What was wrong with her, she decided as she stared at the bedroom ceiling, was that something was leaking into her brain. Something dark and oozy like a slug dragging a shiny track of dread across her thoughts, making her feel she ought to speak up before it was too late. But she didn’t know what to do, so she just made trouble for herself, like tonight.
Seated on the screened-in porch, she laid her pen on the little metal table and studied the thirty-seventh invitation she’d written today. Cadillac was a big town, not fancy, just spread out, especially now that the county had expanded the orphanage into a children’s prison out on the highway and the community college was gett
ing bigger and hiring real professors. She rubbed her neck. Writing these things out by hand was a whole lot easier than ordering them printed from Mr. Helander, who’d look over his glasses like she didn’t even know how to spell. Ishmael, the boy telling the story in Moby Dick, said he’d rather be friends with Queequeg, the ignorant, pagan harpooner than with Christians who offered nothing but “hollow courtesy.”
She looked at one of the invitations, the furls and curlicues of her elegant script, the only nice thing her grandmother had to pass on to her. She pressed the stiff card to her heart. Grandmother Virginia, raised without a father on a dried up farm in the ’30s, rest her soul, told her to find a friend to marry. How was it people decided the way they were going to be married? Gavin’s parents sure didn’t act like friends. They just slid along on top of life, as though they were moving across crusted snow, never breaking through. Mr. McCall let his wife spend money like water. Mrs. McCall laughed off his mean remarks. They bought new stuff when they were bored, traveled separately when they were angry. Dodging and weaving. It worked. Nobody in town saw anything over at their house but a real sweet couple.
She picked up her pen. What she wanted to do was read Moby Dick. She’d left the crew of the Pequod in a terrible fix—an awful storm coming up and some mysterious aliens on board. But she needed to work on the party. Luckily, Gavin’s mother had made her a list.

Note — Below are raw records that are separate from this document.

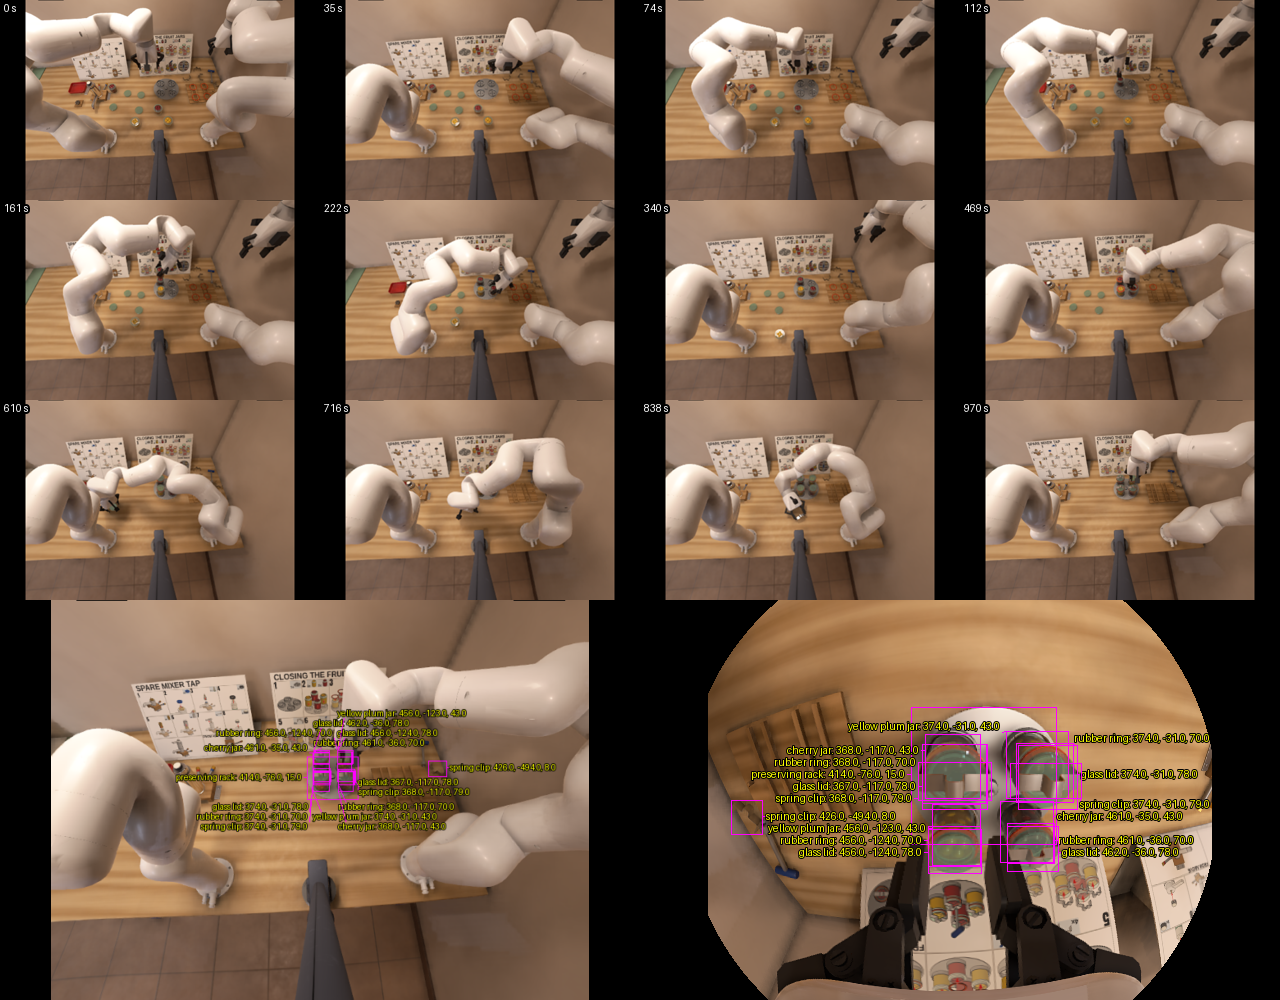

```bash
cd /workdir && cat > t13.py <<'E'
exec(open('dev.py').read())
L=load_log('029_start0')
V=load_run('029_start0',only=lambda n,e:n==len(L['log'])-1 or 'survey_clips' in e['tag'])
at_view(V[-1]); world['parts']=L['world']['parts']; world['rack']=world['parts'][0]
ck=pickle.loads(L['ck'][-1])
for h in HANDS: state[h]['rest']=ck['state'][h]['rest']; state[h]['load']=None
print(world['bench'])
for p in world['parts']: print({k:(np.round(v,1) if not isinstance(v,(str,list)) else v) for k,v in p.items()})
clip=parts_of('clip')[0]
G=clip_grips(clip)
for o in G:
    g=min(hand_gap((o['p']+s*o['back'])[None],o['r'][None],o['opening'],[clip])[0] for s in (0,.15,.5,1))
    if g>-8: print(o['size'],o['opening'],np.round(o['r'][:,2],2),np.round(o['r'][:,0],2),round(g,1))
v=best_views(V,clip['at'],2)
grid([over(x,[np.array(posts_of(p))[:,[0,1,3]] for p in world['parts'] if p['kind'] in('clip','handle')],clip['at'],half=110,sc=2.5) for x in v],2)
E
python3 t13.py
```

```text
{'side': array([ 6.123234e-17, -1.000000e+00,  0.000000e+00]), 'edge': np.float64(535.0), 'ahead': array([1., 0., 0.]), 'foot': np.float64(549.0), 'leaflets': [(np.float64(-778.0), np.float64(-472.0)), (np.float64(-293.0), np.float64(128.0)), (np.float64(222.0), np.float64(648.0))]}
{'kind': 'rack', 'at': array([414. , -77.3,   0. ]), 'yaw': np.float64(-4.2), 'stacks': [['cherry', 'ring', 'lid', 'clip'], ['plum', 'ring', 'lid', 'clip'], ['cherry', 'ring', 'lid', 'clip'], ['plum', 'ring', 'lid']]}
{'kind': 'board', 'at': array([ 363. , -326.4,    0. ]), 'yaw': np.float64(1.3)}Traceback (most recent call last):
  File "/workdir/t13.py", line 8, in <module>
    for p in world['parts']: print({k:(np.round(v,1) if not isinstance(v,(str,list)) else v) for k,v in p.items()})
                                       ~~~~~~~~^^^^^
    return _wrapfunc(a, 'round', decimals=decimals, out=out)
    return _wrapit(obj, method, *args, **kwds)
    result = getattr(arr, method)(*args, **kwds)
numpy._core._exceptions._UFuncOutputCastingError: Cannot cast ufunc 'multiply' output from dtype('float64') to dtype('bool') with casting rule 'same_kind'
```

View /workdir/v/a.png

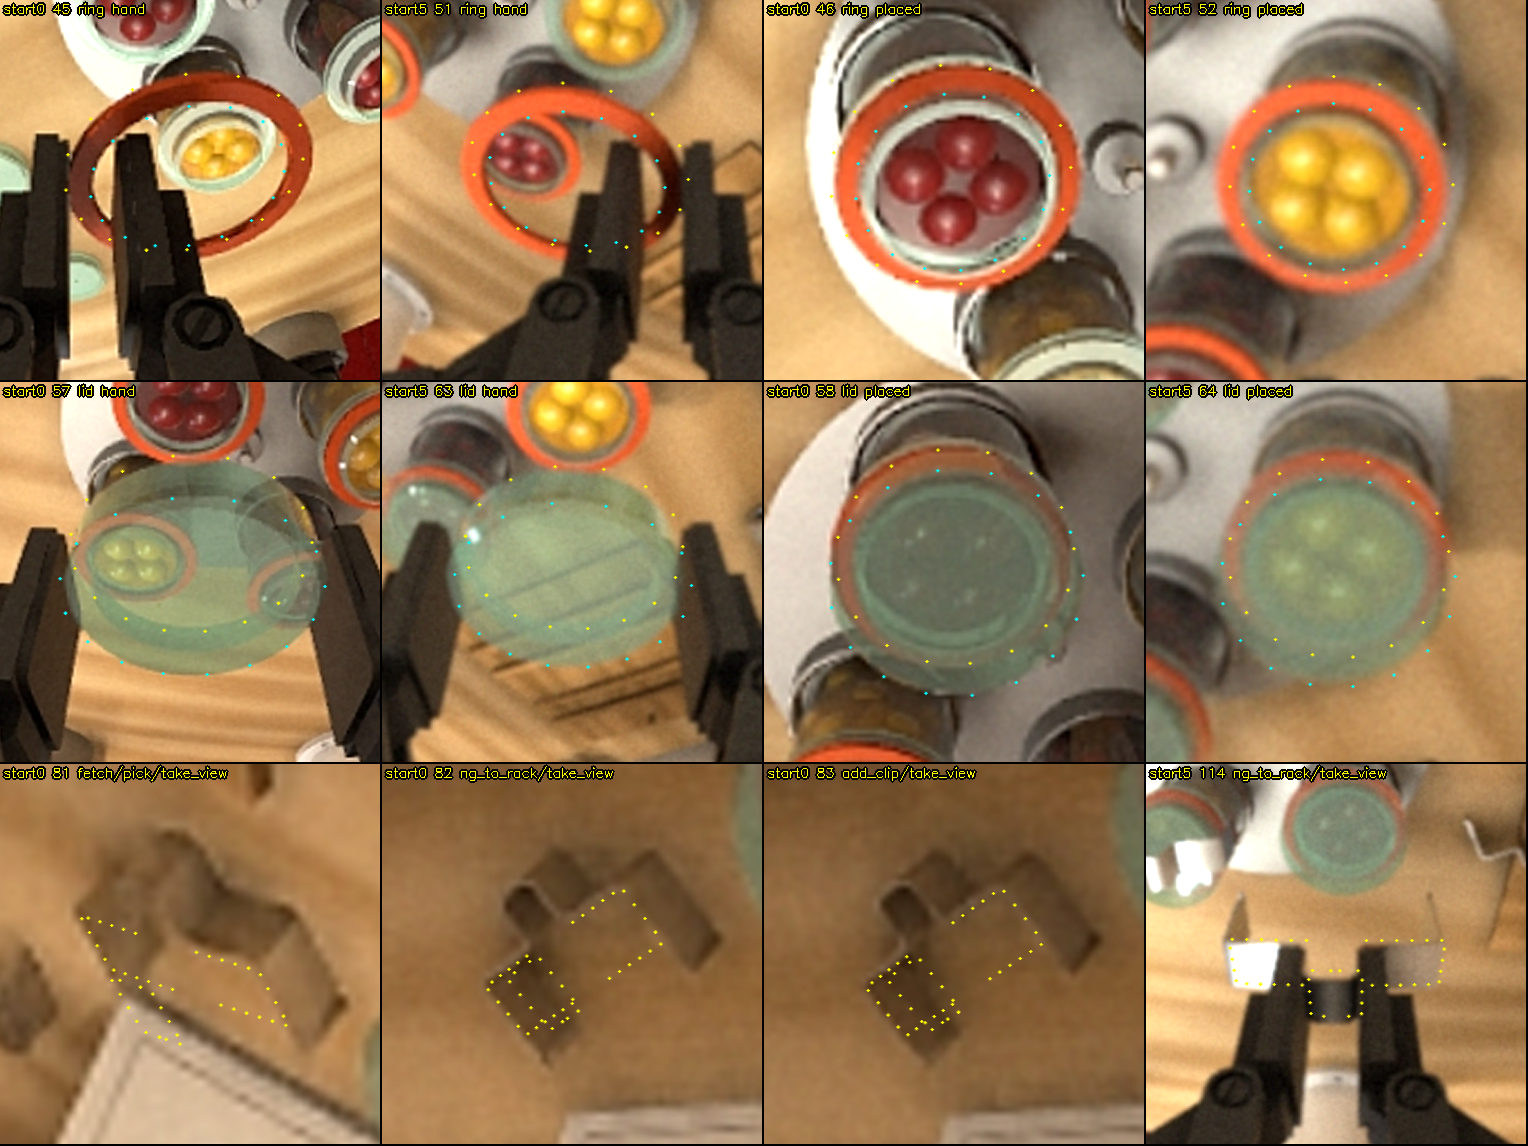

She’d let Gavin tell her they couldn’t have a baby until he’d finished law school, passed the bar, established himself as a lawyer, and they had a bigger house. And they couldn’t move to Colorado during the lifetime of his grandfather, an old man Gavin never visited. After the grandfather died, Gavin started building the new house. As she darted from her car to the bakery, the liquor store, and the farm supply for kerosene for the torches, she imagined herself building a big bonfire. She’d soak all Gavin’s fancy suits with kerosene and use them as kindling. All that redwood, hundreds of yards of drapes. It’d go up with a terrific whump.
And yet, damn, this morning he’d wiped away all her nervousness about the party. “Poor little redneck. Don’t you know whatever way we do this housewarming will be the way everybody will do things in Cadillac after this.” She hadn’t cared what he was saying because he held her as gently as a bird, rocking. She would never give this up. Her own marriage, like the whale, was what Melville would call inscrutable.